In what follows, I present the advantages and disadvantages of yoid versus IP multicast in the context of the larger goal of internet distribution. These arguments are clearly not meant to convince, given that they are based on an overly simple description of yoid. Rather, they simply highlight the main features. It will take extensive experimentation to see if the advantages presented here really pan out.

Forwarding Table Size

I first conceived yoid solely in response to the problem of large forwarding tables in IP multicast routers. My thought was that, for many kinds of distribution, especially smallish groups with relatively low volume, there is no particular reason that IP multicast must be used--the group member hosts themselves could manage replication and forwarding just fine.
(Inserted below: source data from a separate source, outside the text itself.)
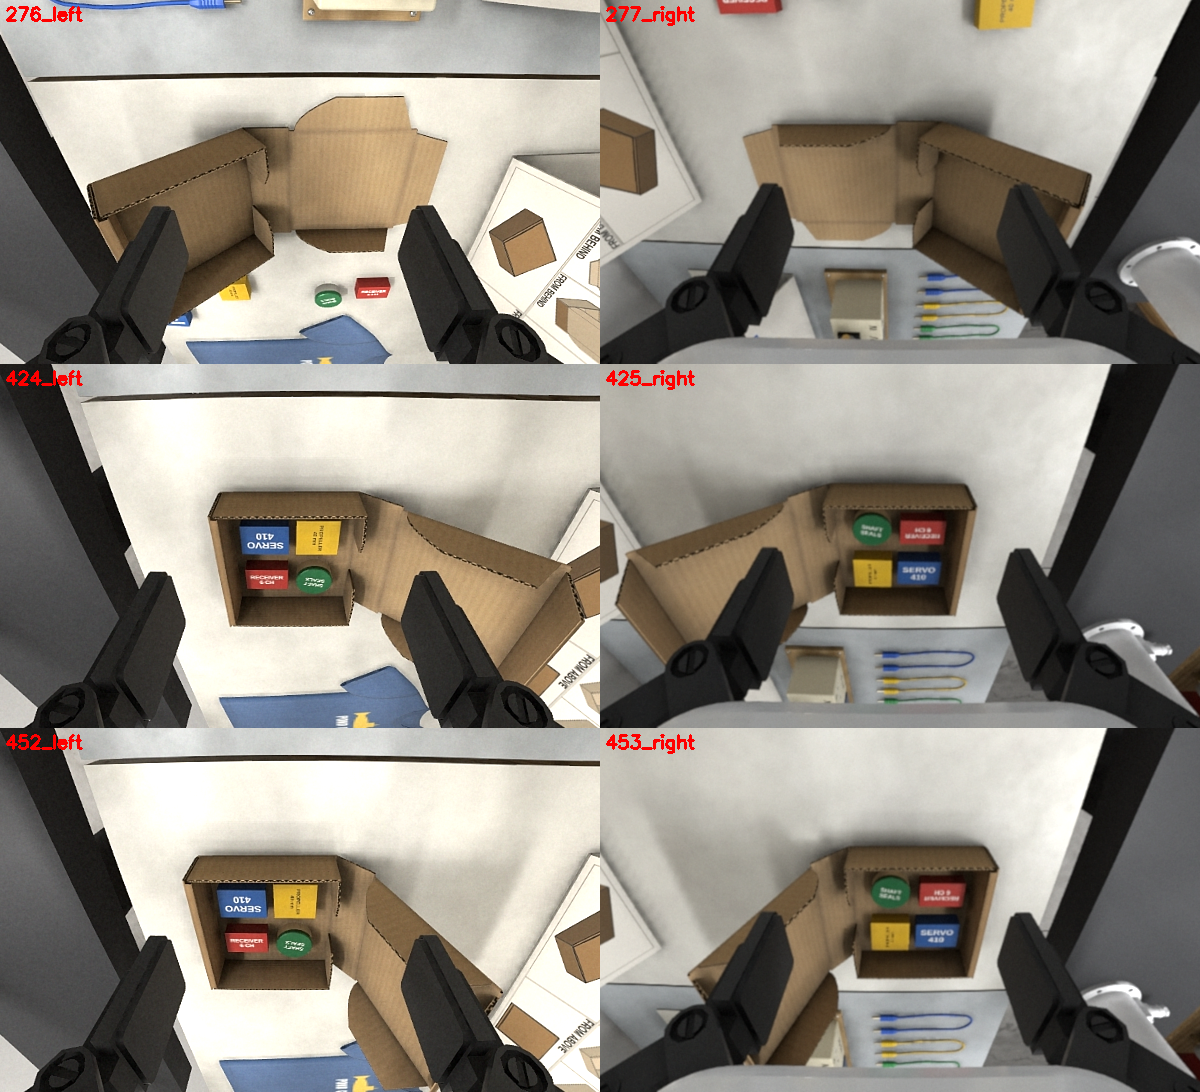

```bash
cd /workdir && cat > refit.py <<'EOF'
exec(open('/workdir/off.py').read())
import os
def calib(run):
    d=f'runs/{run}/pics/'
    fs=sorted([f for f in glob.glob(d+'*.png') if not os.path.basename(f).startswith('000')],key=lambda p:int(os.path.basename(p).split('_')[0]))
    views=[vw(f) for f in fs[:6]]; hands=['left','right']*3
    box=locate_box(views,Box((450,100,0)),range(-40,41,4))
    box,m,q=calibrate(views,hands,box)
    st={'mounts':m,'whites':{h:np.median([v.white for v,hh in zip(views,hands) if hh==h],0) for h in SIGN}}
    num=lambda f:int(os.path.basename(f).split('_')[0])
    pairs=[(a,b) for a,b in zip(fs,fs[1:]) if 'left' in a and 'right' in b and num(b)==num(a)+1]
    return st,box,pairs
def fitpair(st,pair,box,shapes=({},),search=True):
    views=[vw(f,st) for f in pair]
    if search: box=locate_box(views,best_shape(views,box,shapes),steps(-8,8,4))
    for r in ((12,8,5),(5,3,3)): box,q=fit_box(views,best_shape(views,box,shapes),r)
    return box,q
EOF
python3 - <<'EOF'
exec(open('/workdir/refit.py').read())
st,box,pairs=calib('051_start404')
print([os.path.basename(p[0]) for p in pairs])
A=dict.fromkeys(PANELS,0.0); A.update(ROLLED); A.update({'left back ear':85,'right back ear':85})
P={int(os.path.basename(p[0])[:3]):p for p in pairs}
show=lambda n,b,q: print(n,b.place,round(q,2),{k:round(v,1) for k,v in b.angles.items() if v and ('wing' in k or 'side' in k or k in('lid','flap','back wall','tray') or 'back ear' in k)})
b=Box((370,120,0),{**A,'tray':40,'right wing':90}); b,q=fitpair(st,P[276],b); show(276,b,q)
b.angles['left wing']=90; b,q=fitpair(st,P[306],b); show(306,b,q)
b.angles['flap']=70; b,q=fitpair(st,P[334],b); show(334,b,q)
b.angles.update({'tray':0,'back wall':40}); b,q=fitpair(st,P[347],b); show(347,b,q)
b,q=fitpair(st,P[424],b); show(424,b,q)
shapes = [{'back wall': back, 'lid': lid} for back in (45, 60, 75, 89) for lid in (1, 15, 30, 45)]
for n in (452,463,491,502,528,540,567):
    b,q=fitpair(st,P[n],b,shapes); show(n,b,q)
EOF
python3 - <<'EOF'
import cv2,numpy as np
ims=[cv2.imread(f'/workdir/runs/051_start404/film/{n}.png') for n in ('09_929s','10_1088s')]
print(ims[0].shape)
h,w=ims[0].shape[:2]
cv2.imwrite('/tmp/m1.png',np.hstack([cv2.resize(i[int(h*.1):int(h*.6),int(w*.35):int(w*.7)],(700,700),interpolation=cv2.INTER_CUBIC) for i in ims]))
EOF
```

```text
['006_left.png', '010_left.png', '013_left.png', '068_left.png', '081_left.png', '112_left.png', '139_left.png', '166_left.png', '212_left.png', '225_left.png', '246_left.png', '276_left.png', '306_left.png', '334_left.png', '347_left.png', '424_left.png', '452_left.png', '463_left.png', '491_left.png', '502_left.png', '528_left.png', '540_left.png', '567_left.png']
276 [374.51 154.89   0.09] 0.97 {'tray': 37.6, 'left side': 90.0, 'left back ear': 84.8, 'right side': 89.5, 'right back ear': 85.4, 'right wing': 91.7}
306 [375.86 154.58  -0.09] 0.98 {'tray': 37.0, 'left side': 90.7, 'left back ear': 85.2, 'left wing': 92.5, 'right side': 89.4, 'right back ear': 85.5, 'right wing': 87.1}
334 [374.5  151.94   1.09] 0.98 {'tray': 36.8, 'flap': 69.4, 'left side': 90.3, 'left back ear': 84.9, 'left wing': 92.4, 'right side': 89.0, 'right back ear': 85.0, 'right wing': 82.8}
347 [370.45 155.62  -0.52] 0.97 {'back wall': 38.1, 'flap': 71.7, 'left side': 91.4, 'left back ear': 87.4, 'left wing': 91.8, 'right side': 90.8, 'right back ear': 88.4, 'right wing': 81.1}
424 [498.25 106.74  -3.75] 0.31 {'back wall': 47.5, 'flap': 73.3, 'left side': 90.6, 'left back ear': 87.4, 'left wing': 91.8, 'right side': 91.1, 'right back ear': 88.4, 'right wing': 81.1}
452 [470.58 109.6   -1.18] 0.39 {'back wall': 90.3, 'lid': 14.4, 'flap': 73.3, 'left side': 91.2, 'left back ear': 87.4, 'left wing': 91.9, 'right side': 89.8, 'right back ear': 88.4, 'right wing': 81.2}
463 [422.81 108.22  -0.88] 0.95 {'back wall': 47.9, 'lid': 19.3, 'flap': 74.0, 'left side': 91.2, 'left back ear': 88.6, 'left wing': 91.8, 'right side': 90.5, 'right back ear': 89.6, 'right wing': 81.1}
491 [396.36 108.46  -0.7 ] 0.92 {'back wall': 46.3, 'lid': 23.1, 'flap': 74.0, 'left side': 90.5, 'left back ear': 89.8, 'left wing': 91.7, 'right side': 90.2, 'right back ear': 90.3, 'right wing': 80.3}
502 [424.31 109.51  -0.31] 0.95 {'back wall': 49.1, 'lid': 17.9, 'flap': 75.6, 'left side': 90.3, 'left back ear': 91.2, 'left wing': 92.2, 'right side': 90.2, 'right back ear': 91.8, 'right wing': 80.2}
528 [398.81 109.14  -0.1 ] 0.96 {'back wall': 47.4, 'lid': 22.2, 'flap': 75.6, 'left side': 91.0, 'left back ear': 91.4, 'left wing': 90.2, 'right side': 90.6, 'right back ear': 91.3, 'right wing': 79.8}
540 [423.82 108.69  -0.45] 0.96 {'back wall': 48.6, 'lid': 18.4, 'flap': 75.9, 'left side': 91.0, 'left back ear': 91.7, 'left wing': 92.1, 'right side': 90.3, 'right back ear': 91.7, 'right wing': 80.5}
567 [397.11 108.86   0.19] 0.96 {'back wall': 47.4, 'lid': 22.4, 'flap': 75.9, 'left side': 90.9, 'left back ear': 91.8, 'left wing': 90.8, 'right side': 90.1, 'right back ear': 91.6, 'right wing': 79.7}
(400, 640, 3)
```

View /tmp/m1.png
This offloads the job from routers, saving them for higher volume multicast applications where their higher speeds and more optimal topologies are needed.

In the case where yoid forwarding is taking place in endhosts, there is no forwarding table size problem because the endhost has only to carry topology information for the groups it has joined. Since the host is also running an application for each group, the overhead due to maintaining the forwarding information itself can be seen as just an incremental extra cost on the application. (Each yoid host only needs to know about its neighbors in the tree-mesh and a small handful of other hosts in the group, independent of the size of the group.)

In the case where yoid forwarding is taking place in infrastructure server boxes, each server must carry only topology information for those group members among the nearby hosts it serves. Unlike the case with IP multicast, each yoid topology is created from scratch and requires no servers in the ``middle'' of the topology to connect servers at the ``edges''. The ``edge'' servers connect directly with other ``edge'' servers through tunnels. (In IP multicast the routes are dynamic, but the underlying topology, even in the case of the tunneled mbone, is not.) In other words, all yoid servers require forwarding information on a par with what ``local'' routers (as opposed to routers in the backbones) must carry.

Name/Address Assignment

Yoid does not have IP multicast's address assignment problems because any host with a domain name can locally create any number of globally unique yoid group names. (Hosts without a domain name will be able to use a meta-rendezvous service provided by hosts that do have a domain name, but this is getting ahead of the story.) In addition, with yoid running ``above'' IP multicast, address assignment in IP multicast is simplified because IP multicast will generally be limited to local areas where address assignment is much easier.

Of course the cost of this is each yoid group's dependence on one or a small number of rendezvous hosts. Practically speaking, I don't think this is much of a problem. One can replicate the rendezvous host for reliability, and the rendezvous host is neither involved in the topology building algorithm per se nor is attached to the tree-mesh, so its per-group-member overhead is low. Also, there are practical advantages to having a central point of contact--accounting, distribution of security information, access control, and so on.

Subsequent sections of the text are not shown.